Il y a cinq ans, le 18 août 2020, l’histoire du Mali basculait : les militaires renversaient le président Ibrahim Boubacar Keïta au nom de la lutte contre la corruption et du combat contre le jihadisme. Deux coups d’État plus tard, une transition confisquée par le colonel Assimi Goïta et son entourage, un climat sécuritaire toujours plus délétère… le pays s’interroge : que reste-t-il des promesses de la junte ?
La question résonne d’autant plus que, la semaine dernière, Bamako a annoncé l’arrestation d’au moins 55 militaires accusés de complot. Un « coup d’État dans le coup d’État », analyse Oumar Berté, chercheur associé à l’Université de Rouen, qui y voit un signe inquiétant de fractures internes au sein de l’armée malienne. Le malaise est d’autant plus fort que le pays reste confronté à des attaques jihadistes dans toutes ses régions, du nord au sud, jusqu’à Bamako même où l’avion présidentiel a récemment été détruit lors d’une offensive coordonnée.
L’affaire a pris une dimension internationale avec l’implication supposée d’un Français, Yann Vézilier, accusé d’espionnage par Bamako et présenté par Paris comme un simple membre de l’ambassade. « C’est un classique : chaque fois que la junte est en difficulté, elle met en cause la France », rappelle Berté, soulignant ce bras de fer permanent qui nourrit le discours souverainiste des autorités.
Sur le terrain militaire, le bilan est contrasté. La reprise de Kidal aux rebelles, aux côtés des mercenaires du groupe russe Wagner, avait marqué un tournant. Mais depuis, les défaites se sont multipliées, jusqu’au départ de Wagner en juin dernier. Son remplaçant, Africa Corps, piloté directement par l’État russe, hérite d’un champ de bataille instable et d’enjeux miniers colossaux. « Wagner a échoué, la Russie cherche désormais à contrôler elle-même l’équation militaire et économique », analyse le chercheur.
À cela s’ajoute un net recul démocratique : partis politiques dissous, médias muselés, libertés publiques réduites à peau de chagrin. La bascule, selon Berté, remonte à 2021, lorsque Goïta s’est autoproclamé président de la transition. Depuis, la junte gouverne sans complexe, verrouillant l’espace politique et réduisant les contre-pouvoirs au silence.

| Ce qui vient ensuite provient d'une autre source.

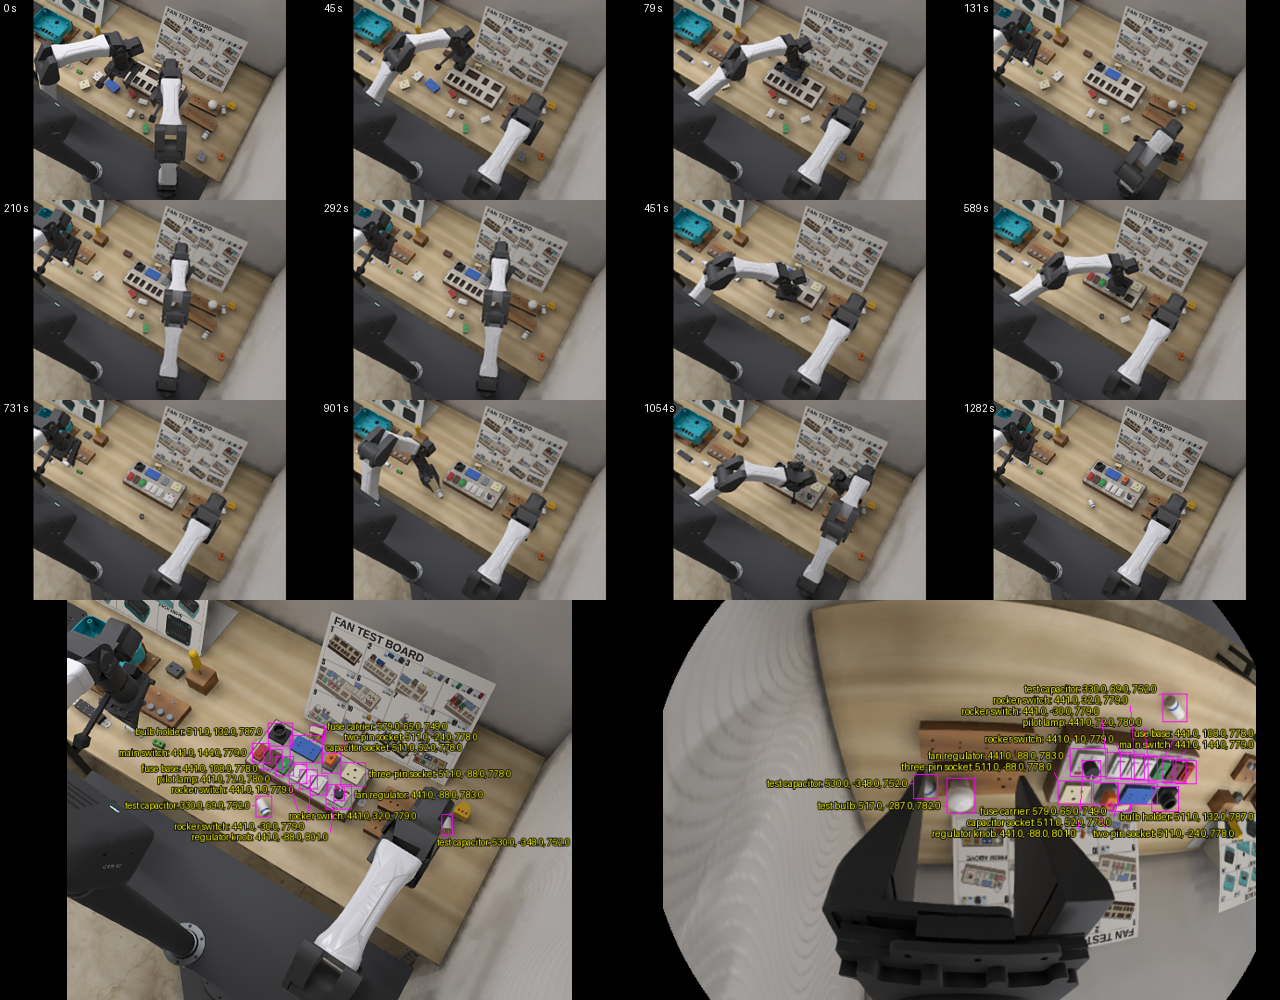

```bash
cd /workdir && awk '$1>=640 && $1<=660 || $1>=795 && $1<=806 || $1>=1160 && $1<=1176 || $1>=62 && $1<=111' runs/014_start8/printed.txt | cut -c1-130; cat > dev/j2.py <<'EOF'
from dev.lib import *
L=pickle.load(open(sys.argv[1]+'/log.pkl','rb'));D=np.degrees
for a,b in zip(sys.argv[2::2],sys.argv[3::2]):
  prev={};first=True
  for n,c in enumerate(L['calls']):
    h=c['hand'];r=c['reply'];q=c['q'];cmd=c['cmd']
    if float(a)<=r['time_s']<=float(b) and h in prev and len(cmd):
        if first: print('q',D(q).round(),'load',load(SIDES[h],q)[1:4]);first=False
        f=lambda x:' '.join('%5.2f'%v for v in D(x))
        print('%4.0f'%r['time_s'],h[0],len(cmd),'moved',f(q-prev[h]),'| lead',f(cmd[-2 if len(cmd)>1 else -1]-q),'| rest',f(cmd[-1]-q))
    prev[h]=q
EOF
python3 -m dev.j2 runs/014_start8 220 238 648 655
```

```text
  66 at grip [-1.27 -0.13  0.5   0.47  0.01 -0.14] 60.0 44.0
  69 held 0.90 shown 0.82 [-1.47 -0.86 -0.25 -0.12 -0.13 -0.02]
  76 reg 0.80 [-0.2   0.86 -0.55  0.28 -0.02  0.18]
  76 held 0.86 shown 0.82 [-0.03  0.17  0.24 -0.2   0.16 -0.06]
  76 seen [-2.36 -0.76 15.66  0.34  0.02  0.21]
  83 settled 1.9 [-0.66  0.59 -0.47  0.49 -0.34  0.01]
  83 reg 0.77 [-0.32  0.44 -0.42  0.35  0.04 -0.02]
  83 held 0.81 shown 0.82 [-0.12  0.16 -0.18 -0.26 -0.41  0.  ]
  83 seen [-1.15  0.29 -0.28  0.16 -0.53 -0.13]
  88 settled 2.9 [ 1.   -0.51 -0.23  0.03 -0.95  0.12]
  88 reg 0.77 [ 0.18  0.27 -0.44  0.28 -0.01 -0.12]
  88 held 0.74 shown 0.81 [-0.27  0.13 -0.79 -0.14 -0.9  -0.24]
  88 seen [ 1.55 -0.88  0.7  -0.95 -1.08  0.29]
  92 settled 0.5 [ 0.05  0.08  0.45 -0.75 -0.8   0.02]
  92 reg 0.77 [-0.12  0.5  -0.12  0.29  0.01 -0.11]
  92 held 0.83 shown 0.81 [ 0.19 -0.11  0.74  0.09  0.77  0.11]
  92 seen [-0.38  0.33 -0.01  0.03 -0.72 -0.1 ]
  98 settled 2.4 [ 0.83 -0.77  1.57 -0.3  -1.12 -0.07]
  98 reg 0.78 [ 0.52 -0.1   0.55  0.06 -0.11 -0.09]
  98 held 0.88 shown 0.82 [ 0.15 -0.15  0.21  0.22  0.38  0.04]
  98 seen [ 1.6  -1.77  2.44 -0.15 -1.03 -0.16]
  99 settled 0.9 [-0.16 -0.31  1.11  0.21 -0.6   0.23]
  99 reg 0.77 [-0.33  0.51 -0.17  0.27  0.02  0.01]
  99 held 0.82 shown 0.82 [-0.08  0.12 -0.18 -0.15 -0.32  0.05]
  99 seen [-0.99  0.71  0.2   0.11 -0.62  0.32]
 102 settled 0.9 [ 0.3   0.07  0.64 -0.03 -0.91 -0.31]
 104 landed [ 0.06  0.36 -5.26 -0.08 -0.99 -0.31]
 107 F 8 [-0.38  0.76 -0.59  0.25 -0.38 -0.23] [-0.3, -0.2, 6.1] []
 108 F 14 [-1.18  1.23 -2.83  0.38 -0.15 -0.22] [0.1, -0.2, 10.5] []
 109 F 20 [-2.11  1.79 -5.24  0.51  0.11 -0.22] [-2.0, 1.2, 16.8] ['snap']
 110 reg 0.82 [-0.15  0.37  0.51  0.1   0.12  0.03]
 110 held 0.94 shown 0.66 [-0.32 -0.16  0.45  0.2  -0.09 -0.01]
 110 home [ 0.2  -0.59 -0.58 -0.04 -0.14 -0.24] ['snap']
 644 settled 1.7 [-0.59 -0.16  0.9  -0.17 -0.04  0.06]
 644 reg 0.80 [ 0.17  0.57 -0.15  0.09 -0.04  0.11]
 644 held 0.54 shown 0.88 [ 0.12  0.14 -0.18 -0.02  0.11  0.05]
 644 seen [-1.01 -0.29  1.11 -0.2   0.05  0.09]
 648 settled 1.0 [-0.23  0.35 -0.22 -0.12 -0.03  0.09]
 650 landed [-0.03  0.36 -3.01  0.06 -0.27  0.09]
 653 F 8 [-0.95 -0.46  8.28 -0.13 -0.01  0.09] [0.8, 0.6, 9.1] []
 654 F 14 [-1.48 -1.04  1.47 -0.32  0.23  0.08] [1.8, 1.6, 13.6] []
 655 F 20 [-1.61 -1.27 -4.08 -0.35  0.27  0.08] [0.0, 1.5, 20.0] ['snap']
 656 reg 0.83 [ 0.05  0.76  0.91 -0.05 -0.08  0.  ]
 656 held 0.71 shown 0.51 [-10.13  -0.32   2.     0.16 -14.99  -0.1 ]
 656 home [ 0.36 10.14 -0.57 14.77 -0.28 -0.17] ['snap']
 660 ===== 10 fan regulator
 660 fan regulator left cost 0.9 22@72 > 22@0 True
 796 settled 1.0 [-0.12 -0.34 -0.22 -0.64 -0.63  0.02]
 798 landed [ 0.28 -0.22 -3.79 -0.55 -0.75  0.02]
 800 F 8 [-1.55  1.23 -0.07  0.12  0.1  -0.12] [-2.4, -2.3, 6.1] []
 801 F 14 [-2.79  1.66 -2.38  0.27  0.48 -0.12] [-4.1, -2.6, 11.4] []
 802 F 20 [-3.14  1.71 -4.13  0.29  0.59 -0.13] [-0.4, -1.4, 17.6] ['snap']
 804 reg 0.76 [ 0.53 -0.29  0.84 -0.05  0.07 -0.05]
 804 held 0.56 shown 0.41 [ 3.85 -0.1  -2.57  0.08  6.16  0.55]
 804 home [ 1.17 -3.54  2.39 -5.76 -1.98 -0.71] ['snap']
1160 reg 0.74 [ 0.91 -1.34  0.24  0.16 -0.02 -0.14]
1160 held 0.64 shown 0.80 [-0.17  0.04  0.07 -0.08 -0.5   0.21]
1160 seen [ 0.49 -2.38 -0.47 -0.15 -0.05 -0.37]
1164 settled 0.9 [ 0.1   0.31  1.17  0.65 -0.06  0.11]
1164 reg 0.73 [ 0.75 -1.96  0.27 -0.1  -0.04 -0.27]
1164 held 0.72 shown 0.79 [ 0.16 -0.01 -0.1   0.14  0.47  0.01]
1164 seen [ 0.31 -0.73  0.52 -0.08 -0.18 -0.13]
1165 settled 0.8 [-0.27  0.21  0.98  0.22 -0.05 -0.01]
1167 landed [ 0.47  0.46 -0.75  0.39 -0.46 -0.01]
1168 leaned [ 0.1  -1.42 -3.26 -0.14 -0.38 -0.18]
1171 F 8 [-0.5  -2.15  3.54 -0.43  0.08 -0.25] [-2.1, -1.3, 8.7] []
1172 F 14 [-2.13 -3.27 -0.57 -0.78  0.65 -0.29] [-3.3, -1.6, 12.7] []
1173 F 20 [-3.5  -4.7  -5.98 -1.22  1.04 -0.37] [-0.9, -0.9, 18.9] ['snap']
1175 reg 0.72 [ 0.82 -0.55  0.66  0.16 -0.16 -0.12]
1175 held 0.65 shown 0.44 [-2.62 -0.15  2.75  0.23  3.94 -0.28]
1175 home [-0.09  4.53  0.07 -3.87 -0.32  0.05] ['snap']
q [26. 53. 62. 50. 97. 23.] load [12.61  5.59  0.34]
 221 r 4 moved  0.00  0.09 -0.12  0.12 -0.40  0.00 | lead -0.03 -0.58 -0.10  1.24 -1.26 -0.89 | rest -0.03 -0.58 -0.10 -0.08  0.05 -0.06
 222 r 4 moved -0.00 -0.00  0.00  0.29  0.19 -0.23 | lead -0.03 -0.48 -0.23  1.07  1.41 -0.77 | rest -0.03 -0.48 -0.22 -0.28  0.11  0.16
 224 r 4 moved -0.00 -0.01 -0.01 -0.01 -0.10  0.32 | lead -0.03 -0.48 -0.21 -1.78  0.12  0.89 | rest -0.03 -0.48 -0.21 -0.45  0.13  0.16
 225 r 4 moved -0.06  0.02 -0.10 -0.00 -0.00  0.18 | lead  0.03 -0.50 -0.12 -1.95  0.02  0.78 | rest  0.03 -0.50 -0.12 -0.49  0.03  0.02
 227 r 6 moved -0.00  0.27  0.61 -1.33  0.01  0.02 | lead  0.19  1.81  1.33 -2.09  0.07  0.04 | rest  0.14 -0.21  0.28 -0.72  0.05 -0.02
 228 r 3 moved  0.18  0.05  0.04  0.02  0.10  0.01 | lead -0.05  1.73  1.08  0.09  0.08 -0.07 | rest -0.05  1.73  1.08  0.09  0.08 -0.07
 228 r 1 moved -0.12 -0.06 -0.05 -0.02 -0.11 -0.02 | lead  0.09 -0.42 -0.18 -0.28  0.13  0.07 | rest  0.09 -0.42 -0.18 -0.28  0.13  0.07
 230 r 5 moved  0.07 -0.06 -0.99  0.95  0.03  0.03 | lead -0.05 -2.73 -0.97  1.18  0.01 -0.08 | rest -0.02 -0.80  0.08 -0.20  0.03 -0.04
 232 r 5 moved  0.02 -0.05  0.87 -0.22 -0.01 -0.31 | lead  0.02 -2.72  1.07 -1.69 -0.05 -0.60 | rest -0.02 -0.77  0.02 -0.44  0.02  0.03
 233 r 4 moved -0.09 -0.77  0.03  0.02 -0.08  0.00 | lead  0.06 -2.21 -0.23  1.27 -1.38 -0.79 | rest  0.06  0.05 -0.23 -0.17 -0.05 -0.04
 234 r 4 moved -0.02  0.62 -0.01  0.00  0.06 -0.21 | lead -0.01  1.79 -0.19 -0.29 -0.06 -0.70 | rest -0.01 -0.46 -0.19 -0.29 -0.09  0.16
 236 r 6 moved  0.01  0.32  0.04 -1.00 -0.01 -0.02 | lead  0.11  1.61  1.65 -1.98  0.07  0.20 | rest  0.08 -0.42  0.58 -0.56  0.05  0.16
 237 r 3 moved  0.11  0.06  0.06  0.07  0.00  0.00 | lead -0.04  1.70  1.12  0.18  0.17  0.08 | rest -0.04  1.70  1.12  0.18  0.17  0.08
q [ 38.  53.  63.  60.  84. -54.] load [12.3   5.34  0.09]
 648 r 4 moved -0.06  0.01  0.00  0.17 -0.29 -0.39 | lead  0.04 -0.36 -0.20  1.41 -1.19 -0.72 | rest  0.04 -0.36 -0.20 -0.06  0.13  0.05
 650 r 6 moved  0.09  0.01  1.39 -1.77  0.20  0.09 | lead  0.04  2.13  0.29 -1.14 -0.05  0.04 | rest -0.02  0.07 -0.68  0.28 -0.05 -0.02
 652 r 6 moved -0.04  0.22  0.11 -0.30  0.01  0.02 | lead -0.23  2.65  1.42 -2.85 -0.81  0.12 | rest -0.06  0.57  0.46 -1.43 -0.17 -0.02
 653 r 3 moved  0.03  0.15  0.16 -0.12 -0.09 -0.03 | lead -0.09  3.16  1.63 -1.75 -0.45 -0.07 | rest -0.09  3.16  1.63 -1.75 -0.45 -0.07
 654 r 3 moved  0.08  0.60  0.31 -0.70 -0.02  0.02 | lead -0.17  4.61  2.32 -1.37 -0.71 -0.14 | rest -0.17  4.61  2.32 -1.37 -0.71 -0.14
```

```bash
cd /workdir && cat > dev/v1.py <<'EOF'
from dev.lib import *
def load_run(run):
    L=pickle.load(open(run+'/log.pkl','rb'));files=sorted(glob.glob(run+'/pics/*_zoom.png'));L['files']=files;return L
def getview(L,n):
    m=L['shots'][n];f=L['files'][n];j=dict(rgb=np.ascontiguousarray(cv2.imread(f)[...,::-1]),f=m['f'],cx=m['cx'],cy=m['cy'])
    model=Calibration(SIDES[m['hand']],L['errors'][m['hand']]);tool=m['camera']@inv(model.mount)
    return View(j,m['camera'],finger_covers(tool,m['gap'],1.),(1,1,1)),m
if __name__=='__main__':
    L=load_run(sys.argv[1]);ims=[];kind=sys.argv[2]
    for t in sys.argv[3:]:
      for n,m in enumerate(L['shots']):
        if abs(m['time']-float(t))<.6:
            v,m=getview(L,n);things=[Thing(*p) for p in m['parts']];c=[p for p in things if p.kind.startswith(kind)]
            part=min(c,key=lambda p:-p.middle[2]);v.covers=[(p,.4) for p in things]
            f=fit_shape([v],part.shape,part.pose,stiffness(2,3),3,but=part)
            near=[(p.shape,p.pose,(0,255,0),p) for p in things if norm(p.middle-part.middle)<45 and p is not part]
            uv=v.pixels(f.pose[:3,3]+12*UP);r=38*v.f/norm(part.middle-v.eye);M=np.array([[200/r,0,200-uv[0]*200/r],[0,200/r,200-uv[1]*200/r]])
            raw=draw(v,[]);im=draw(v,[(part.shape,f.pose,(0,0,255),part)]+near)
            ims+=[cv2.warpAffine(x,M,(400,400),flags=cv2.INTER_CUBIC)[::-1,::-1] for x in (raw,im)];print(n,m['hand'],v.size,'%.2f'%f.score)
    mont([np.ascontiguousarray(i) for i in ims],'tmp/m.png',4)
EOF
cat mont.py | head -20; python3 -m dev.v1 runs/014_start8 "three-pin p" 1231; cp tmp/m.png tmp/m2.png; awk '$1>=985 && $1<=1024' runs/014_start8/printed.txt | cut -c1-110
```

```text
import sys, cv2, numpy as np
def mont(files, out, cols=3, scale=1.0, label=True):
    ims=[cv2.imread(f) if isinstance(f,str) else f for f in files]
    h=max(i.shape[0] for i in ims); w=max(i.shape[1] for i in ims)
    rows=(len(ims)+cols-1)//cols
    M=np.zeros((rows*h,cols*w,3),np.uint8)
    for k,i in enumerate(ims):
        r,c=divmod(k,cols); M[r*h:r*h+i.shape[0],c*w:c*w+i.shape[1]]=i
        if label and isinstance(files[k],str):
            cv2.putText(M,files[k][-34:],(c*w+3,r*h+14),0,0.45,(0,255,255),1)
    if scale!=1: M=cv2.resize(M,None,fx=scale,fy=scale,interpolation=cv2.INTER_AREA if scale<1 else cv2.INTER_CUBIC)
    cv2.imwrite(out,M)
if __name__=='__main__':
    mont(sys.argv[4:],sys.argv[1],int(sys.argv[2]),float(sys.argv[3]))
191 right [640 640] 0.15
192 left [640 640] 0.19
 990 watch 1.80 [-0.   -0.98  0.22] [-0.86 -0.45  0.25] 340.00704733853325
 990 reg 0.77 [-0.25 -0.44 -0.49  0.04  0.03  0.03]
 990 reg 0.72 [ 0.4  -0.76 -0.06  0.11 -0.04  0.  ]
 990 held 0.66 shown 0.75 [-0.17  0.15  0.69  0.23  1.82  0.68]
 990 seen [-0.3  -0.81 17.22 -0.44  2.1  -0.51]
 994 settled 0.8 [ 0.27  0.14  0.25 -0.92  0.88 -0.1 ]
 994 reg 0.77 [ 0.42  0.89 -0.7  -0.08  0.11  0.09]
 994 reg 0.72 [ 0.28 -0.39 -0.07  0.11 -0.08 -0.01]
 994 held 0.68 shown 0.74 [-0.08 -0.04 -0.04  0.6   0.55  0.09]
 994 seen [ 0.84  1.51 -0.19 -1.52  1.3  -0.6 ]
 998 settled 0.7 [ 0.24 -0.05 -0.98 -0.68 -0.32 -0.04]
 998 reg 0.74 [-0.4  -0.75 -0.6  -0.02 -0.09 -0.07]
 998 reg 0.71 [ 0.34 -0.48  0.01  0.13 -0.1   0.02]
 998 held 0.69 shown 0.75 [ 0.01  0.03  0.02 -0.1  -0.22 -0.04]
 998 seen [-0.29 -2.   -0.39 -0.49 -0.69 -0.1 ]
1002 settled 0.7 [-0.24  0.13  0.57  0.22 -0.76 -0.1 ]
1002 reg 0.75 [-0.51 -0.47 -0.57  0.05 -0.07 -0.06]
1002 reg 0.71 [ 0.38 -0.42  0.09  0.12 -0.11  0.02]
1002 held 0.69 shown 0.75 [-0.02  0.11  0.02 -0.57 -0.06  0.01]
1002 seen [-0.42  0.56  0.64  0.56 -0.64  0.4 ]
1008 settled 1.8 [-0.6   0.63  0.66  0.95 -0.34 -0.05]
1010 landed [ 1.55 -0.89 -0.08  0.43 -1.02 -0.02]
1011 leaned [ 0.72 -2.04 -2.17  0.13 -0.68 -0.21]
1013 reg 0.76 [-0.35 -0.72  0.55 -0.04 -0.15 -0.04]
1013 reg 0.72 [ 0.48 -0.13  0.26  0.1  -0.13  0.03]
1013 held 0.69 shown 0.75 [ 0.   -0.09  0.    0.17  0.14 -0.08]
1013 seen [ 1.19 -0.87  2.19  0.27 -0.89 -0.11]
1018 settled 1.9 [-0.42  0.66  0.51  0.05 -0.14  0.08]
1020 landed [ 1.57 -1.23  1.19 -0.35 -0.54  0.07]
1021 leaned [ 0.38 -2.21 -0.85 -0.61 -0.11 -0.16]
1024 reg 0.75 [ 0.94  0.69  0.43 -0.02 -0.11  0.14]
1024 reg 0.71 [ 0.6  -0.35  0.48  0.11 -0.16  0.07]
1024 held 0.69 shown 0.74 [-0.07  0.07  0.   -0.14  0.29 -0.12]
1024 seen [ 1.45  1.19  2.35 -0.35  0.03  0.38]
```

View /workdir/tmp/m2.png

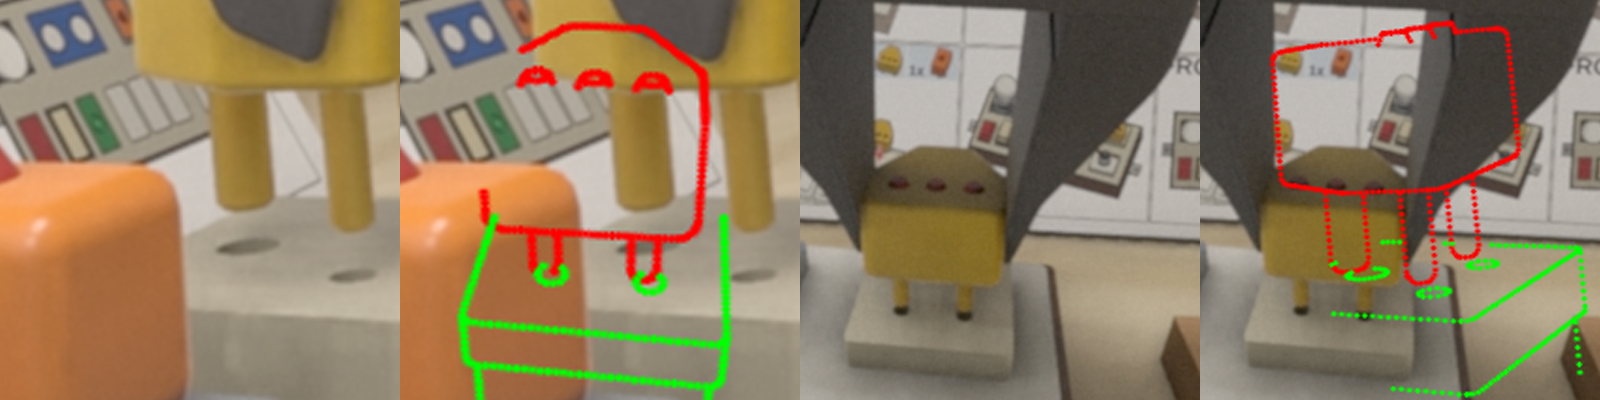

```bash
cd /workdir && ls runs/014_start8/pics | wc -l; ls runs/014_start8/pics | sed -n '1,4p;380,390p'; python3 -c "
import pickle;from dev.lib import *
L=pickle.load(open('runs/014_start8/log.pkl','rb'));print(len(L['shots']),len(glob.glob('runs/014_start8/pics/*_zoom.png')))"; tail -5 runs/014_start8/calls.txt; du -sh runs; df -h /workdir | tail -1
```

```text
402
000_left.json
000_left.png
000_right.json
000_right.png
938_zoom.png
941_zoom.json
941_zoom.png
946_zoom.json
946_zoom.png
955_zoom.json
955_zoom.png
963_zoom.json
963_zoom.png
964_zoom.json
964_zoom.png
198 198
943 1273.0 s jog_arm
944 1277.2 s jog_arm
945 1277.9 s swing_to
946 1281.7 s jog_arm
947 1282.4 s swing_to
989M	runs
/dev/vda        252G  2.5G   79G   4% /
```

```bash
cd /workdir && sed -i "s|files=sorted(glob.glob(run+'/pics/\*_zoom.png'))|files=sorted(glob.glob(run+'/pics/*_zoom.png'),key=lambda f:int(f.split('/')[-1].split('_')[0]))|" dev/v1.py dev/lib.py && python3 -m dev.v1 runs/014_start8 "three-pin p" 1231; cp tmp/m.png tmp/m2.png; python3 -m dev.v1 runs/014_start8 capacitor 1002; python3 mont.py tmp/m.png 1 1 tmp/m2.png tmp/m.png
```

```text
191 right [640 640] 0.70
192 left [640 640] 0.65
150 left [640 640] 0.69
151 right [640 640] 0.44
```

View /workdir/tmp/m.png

Sur le plan régional, l’Alliance des États du Sahel (AES), créée avec le Burkina Faso et le Niger après la sortie fracassante de la CEDEAO, peine à convaincre. « En dehors de quelques réunions et d’une coopération militaire limitée, l’AES ne dispose ni de fonds, ni de stratégie concrète », souligne Oumar Berté. Une union plus politique que pratique, où la solidarité affichée peine à masquer l’absence de résultats tangibles.
Cinq ans après la chute d’IBK, le Mali reste donc pris dans une équation paradoxale : plus souverainiste que jamais, mais plus isolé, affaibli par la persistance des violences, la fragilité de ses alliances et la dérive autoritaire de ses dirigeants.